What is the difference between a "proper" party and a "necessary" party"?  Judge McGuire spelled out the difference early this week in Cape Hatteras Electric Membership Corp. v. Stevenson, 2014 NCBC 62.

Why should you care about the distinction?  Because Rule 19 of the North Carolina Rules of Civil Procedure says that all "who are united in interest must be joined as plaintiffs or defendants."  In the absence of the joinder of a "necessary" party a valid judgment cannot be rendered.

But, as Judge McGuire held:

[a] party is not a necessary party simply because a pending action might have some impact on the party’s rights, or otherwise affect the party.

Op. ¶10.

Instead, a person whose interests "may be affected by a decree, but whose presence is not essential in order for the court to adjudicate the rights of others is a ‘proper’ party, but not a necessary party."  Op. ¶10.

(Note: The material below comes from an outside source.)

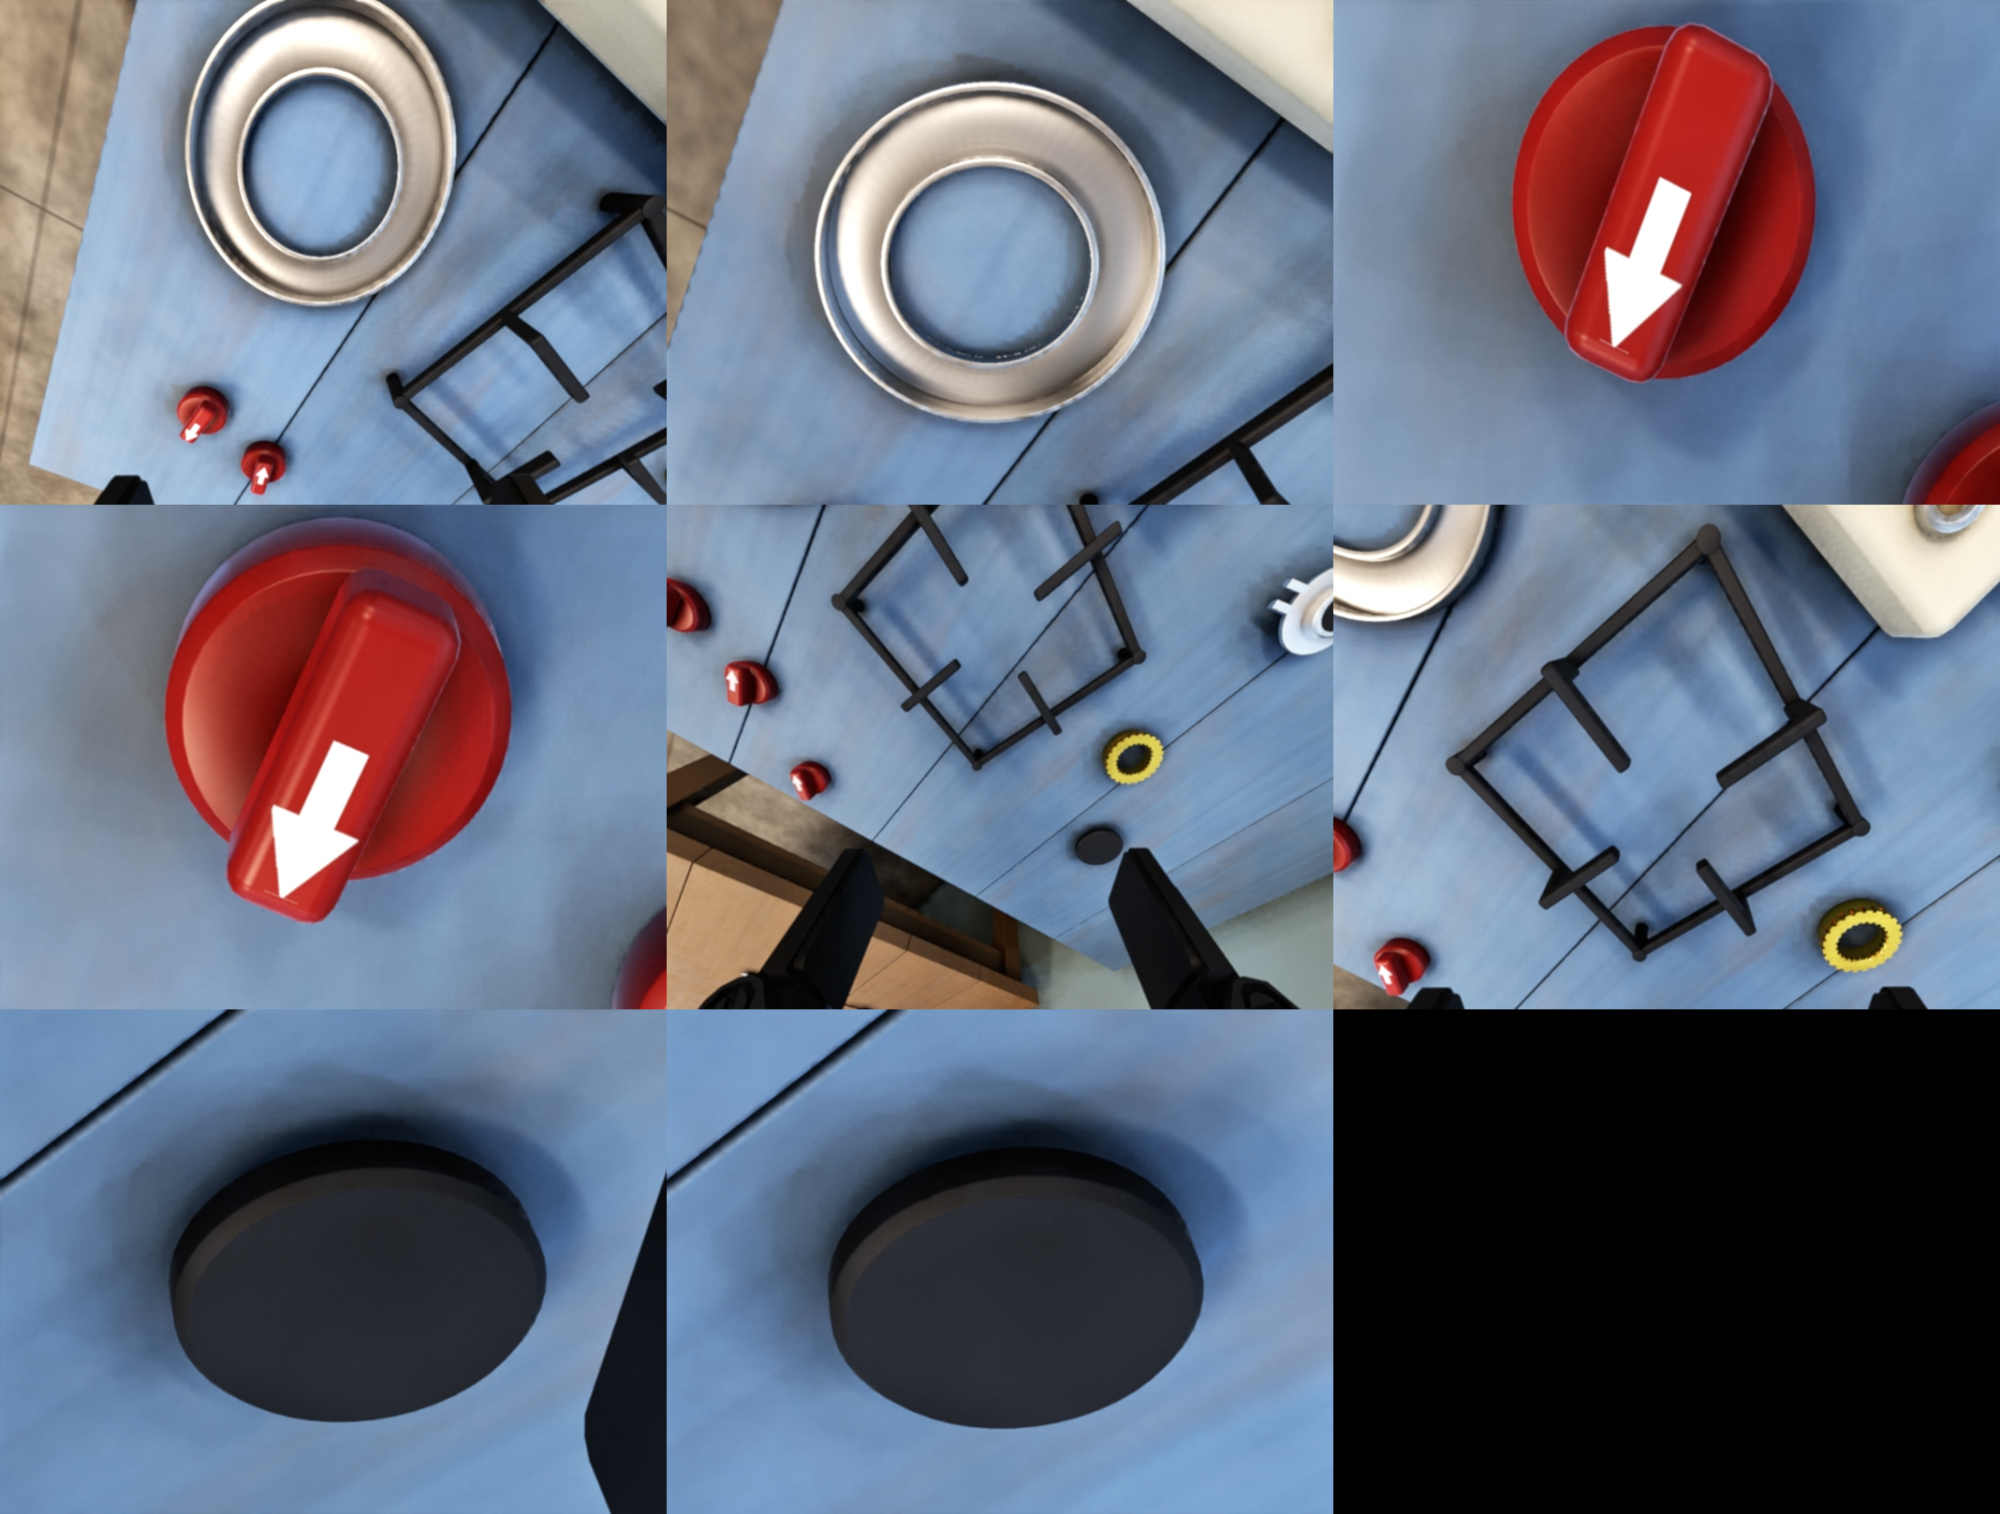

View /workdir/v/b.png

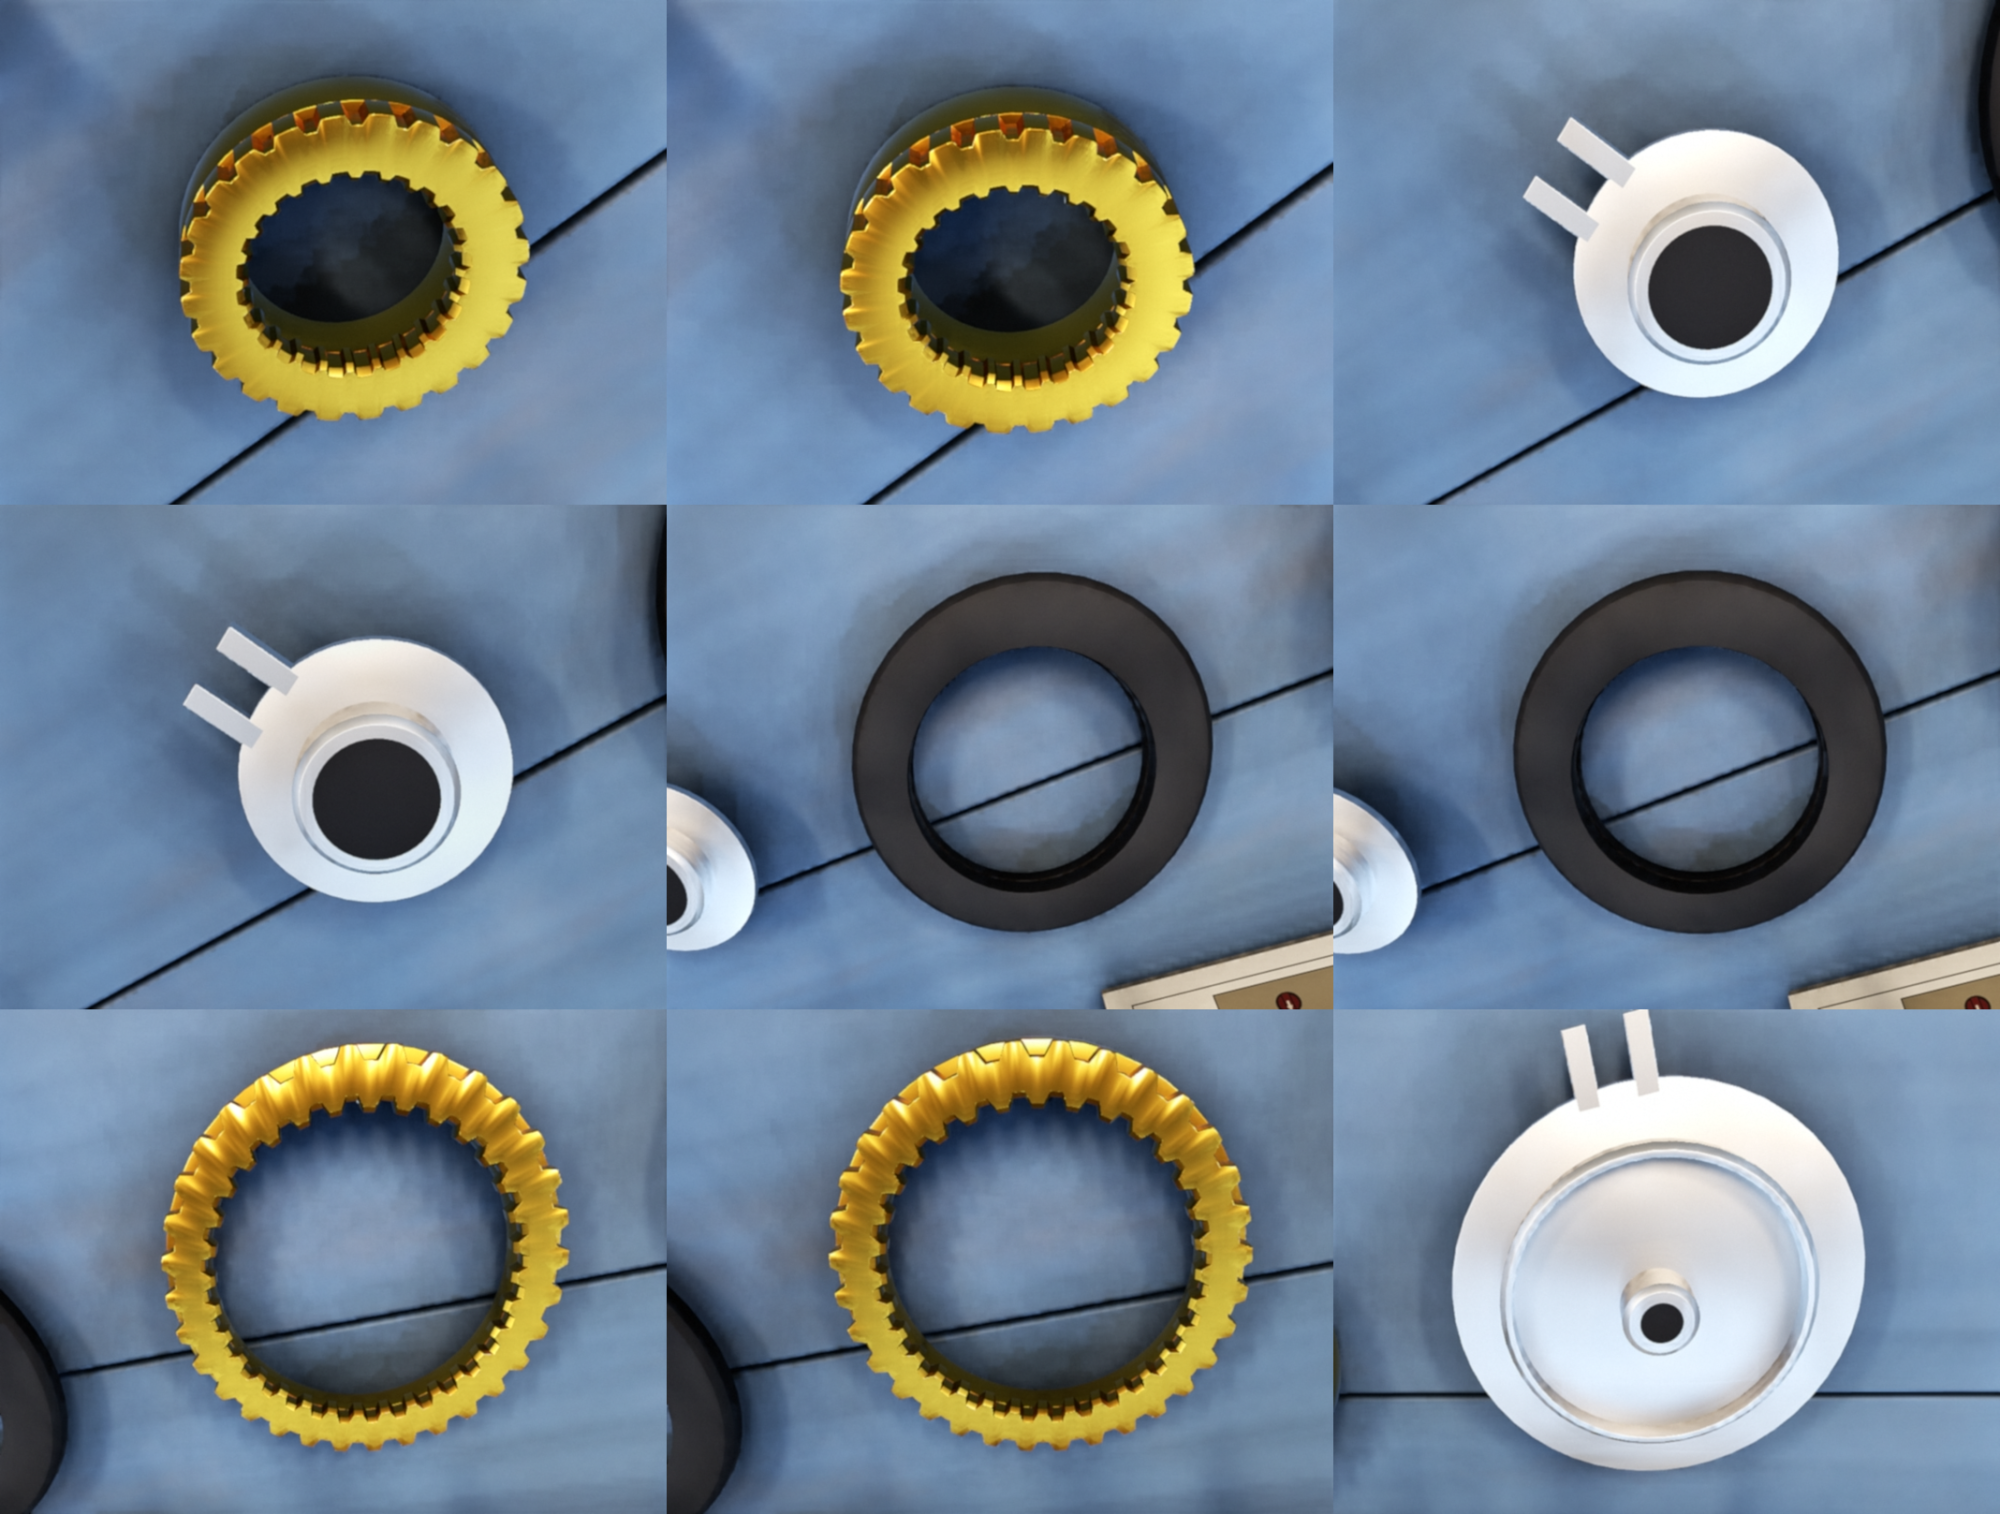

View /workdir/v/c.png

By now you are looking for some context.  The Defendants in the case before Judge McGuire were members of the Plaintiff corporation, an electric membership corporation per G.S. Chapter 117.  The corporation’s Bylaws required its members to consent to the relocation of electrical transmission lines running over their property.  The Defendants had agreed, as a condition of their membership, to be bound by the Bylaws of the corporation.  So had all of the other hundreds of members of the corporation.

When the Defendants refused to allow the relocation of a transmission line running over their property, they were sued by the corporation.  The Defendants, in their Motion for dismissal per NC Rule of Civil Procedure 12(b)(7) (for failure to join a "necessary party"), argued that all of the corporation’s hundreds of members were necessary parties to the action, because the Court’s ruling interpreting the Bylaws would affect all of the members.

Judge McGuire didn’t buy that argument.  Although he said that a judgment in the case before him could "in some sense" affect the rights of the members who hadn’t been joined, it would "not deprive them of any rights."  Op. ¶14.  Moreover, he observed that there was no existing controversy with the other members, and that joining them as parties might put the Court in the impermissible position of issuing an advisory opinion.  Op. ¶14 & n.7.

Judge McGuire, after denying the Motion to Dismiss, said that the other members of the corporation could intervene in the case, subject to his discretion.  Op. Par. 14.